The strike earlier in the day shut down Codelco’s Andina copper mine near Santiago, and also hobbled its Ventanas copper smelting division, which operated on Wednesday with a skeleton crew to “ensure the security of its facilities.”
The company also said its Salvador division had operated only “partially.”
Mining Minister Baldo Prokurica told reporters late on Wednesday that it was too early to assess the impacts of the union strike on Codelco’s production.
Several of the world’s largest private miners, including BHP Group Ltd, Anglo American Plc, Teck Resources Ltd, also have operations in Chile, the world’s largest copper producer.
Most of their operations, many located well north of Santiago, have been minimally impacted by a week of protests.
Shift workers at BHP’s massive Escondida copper mine, the world’s largest, walked off the job for several hours yesterday in a show of support for protesters’ demands. Any impact on production by the short walk-off was likely to be recuperated in subsequent days, the union told Reuters.
Copper producer Antofagasta Plc said on Wednesday protests in Chile could cut its production by about 5,000 tonnes, equivalent to less than 3% of third quarter output, due to delays in supplies and travel disruptions for workers.
Anglo American said its flagship Los Bronces mine, just outside Santiago, had been forced to “adjust operations” given the unrest and disruptions to the country´s transport networks, but said the mine continued to operate normally.
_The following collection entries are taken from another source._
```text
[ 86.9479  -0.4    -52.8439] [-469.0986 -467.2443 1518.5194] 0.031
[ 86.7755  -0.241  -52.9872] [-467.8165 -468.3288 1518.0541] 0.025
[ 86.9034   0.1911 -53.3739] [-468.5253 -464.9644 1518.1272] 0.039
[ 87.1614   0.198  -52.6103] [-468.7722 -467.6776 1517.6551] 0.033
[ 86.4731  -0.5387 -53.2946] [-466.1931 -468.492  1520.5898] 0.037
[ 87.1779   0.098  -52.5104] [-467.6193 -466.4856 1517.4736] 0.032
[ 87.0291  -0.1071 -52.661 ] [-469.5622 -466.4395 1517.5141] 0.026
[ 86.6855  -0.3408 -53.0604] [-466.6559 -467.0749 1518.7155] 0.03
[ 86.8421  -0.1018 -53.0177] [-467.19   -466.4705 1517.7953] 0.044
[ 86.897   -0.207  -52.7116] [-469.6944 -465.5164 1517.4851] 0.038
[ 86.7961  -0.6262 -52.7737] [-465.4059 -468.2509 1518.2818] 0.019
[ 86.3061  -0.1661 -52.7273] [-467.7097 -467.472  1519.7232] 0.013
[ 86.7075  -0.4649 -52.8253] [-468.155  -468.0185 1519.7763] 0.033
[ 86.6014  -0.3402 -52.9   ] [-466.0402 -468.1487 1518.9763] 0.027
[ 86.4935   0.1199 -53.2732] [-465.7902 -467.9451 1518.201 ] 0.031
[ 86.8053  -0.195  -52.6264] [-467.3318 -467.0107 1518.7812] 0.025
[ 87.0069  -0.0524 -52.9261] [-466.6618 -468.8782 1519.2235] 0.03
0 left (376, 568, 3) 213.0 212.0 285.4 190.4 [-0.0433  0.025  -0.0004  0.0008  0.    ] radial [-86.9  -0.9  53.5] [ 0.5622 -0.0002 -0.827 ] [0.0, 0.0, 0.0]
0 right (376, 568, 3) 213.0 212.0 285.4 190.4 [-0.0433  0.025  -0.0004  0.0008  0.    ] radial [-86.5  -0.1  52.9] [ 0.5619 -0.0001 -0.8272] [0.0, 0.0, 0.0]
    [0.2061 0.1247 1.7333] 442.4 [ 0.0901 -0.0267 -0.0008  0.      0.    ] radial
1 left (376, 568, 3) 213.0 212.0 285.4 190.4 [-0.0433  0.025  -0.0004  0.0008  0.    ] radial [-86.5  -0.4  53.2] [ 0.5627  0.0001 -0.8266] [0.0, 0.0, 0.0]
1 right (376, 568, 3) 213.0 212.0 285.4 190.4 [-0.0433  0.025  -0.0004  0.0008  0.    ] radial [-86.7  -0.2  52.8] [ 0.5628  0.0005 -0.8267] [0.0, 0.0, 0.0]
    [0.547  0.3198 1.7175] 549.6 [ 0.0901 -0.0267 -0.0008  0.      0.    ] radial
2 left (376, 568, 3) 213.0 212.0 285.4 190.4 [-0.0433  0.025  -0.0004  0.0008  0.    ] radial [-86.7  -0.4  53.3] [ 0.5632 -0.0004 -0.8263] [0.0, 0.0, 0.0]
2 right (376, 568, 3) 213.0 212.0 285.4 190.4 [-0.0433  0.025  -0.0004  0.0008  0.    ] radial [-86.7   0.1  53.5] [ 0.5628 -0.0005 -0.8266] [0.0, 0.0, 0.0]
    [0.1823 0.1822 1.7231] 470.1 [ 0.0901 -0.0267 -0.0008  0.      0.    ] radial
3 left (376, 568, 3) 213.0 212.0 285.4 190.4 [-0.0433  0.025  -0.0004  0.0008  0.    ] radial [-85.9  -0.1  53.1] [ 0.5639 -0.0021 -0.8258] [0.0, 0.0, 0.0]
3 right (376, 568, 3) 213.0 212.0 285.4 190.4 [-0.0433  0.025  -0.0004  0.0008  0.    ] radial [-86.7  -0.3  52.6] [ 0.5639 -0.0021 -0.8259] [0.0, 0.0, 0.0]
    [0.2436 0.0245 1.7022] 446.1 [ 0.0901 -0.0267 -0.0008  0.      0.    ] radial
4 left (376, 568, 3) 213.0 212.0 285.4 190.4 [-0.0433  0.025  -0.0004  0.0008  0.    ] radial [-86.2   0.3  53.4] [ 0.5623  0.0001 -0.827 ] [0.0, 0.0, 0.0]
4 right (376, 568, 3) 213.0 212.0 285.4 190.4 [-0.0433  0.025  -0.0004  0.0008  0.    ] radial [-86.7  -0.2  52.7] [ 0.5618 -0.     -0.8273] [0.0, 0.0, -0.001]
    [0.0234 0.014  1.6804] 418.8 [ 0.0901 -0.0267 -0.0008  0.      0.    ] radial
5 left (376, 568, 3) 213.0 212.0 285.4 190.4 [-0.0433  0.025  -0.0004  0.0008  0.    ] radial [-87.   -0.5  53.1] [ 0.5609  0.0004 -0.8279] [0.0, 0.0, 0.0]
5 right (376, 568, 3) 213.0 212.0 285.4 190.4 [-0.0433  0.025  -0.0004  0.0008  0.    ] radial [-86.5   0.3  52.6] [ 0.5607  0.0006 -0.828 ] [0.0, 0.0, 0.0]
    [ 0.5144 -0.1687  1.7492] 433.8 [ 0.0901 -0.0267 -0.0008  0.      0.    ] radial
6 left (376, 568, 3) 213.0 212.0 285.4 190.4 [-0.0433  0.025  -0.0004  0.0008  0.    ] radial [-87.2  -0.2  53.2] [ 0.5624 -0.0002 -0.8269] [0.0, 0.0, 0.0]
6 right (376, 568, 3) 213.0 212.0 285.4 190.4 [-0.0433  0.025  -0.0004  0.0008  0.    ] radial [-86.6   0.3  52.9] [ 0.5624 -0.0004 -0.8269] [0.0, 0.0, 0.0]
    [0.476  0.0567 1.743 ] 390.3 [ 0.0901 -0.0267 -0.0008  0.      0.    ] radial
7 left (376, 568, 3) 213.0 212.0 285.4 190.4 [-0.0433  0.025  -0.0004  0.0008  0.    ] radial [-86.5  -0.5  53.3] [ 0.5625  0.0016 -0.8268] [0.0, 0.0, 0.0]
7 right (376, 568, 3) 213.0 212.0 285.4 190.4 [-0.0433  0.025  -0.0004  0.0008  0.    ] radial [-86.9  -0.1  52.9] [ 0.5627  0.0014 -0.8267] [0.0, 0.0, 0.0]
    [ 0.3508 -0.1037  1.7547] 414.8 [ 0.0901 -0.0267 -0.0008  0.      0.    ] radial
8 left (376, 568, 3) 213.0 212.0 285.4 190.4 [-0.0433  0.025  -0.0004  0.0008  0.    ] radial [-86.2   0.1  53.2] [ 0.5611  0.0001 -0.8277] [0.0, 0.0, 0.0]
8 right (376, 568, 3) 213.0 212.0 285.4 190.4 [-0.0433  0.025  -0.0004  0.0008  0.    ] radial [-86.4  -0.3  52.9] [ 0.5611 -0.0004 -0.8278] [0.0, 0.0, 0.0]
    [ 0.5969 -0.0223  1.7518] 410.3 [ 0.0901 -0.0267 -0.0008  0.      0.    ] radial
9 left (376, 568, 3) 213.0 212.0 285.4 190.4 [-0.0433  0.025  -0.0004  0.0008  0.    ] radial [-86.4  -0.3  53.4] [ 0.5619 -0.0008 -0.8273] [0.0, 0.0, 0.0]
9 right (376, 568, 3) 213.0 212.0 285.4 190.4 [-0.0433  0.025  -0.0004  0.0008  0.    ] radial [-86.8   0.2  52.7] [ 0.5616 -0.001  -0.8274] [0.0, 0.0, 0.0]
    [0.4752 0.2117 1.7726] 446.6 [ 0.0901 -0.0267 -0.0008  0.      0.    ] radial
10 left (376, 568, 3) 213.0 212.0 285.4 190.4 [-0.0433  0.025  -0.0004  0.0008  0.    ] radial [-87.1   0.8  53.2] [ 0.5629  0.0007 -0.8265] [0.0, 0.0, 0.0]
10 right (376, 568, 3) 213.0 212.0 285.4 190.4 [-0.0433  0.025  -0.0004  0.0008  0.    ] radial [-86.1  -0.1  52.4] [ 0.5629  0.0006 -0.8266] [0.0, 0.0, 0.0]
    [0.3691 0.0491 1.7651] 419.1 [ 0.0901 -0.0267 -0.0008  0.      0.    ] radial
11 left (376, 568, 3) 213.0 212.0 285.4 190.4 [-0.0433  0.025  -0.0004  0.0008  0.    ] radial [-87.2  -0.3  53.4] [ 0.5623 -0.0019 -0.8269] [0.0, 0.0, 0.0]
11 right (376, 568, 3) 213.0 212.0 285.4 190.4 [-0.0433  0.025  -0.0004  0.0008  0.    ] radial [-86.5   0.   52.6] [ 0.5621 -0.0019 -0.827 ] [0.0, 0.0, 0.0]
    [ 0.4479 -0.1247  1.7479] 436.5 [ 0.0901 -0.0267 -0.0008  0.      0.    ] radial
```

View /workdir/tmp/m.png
Teck told Reuters in a statement that “there had been no material impact to Teck´s operations in Chile due to recent protests.”
The International Copper Study Group (ICSG) said on Wednesday the copper market would see a surplus of 281,000 tonnes in 2020.
“Taking into account such forecasts, the strike in Chile is unlikely to have any significant effect on the copper market,” said Anton Berlin, head of marketing at Russia’s Norilsk Nickel.
But Jimena Blanco, Head of Latin America research at consultancy Verisk Maplecroft, said it was “a matter of time” before the knock-on effects along the supply chain had a negative impact on the mining industry.
“For example, yesterday’s strike by the port workers’ union affected 20 of the country’s maritime facilities, including key mining export ones in Antofagasta and Iquique,” she said.